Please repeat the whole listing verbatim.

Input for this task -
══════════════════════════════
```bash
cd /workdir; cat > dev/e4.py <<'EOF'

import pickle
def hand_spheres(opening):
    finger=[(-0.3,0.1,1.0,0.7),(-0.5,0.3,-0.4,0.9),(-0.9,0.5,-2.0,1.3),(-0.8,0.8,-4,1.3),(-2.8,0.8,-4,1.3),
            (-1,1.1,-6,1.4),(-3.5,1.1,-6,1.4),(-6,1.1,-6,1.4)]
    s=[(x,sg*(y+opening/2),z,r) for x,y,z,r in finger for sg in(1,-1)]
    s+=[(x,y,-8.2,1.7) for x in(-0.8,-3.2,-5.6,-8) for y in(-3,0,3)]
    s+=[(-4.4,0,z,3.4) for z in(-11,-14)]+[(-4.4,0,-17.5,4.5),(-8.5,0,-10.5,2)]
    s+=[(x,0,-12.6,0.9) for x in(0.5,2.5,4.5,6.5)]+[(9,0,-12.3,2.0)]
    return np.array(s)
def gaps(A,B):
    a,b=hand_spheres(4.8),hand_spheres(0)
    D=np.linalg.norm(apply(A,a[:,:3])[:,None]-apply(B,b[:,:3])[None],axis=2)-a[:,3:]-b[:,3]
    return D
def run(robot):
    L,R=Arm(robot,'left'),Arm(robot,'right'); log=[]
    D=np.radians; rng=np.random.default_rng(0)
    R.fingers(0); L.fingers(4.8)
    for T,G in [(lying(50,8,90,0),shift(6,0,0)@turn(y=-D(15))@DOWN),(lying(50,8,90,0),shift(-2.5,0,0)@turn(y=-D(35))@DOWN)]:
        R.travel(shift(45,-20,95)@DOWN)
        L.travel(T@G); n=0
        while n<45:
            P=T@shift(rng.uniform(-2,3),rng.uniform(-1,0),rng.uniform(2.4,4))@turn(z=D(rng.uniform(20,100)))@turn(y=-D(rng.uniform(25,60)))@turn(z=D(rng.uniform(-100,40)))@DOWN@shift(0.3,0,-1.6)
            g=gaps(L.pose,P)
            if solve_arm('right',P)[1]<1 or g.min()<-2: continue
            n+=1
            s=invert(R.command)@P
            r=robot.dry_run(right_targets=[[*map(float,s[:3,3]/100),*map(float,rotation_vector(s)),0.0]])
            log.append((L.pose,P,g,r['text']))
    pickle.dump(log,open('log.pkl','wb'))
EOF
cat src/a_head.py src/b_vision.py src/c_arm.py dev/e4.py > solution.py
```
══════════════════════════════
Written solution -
```bash
cd /workdir; cat > dev/e4.py <<'EOF'

import pickle
def hand_spheres(opening):
    finger=[(-0.3,0.1,1.0,0.7),(-0.5,0.3,-0.4,0.9),(-0.9,0.5,-2.0,1.3),(-0.8,0.8,-4,1.3),(-2.8,0.8,-4,1.3),
            (-1,1.1,-6,1.4),(-3.5,1.1,-6,1.4),(-6,1.1,-6,1.4)]
    s=[(x,sg*(y+opening/2),z,r) for x,y,z,r in finger for sg in(1,-1)]
    s+=[(x,y,-8.2,1.7) for x in(-0.8,-3.2,-5.6,-8) for y in(-3,0,3)]
    s+=[(-4.4,0,z,3.4) for z in(-11,-14)]+[(-4.4,0,-17.5,4.5),(-8.5,0,-10.5,2)]
    s+=[(x,0,-12.6,0.9) for x in(0.5,2.5,4.5,6.5)]+[(9,0,-12.3,2.0)]
    return np.array(s)
def gaps(A,B):
    a,b=hand_spheres(4.8),hand_spheres(0)
    D=np.linalg.norm(apply(A,a[:,:3])[:,None]-apply(B,b[:,:3])[None],axis=2)-a[:,3:]-b[:,3]
    return D
def run(robot):
    L,R=Arm(robot,'left'),Arm(robot,'right'); log=[]
    D=np.radians; rng=np.random.default_rng(0)
    R.fingers(0); L.fingers(4.8)
    for T,G in [(lying(50,8,90,0),shift(6,0,0)@turn(y=-D(15))@DOWN),(lying(50,8,90,0),shift(-2.5,0,0)@turn(y=-D(35))@DOWN)]:
        R.travel(shift(45,-20,95)@DOWN)
        L.travel(T@G); n=0
        while n<45:
            P=T@shift(rng.uniform(-2,3),rng.uniform(-1,0),rng.uniform(2.4,4))@turn(z=D(rng.uniform(20,100)))@turn(y=-D(rng.uniform(25,60)))@turn(z=D(rng.uniform(-100,40)))@DOWN@shift(0.3,0,-1.6)
            g=gaps(L.pose,P)
            if solve_arm('right',P)[1]<1 or g.min()<-2: continue
            n+=1
            s=invert(R.command)@P
            r=robot.dry_run(right_targets=[[*map(float,s[:3,3]/100),*map(float,rotation_vector(s)),0.0]])
            log.append((L.pose,P,g,r['text']))
    pickle.dump(log,open('log.pkl','wb'))
EOF
cat src/a_head.py src/b_vision.py src/c_arm.py dev/e4.py > solution.py
```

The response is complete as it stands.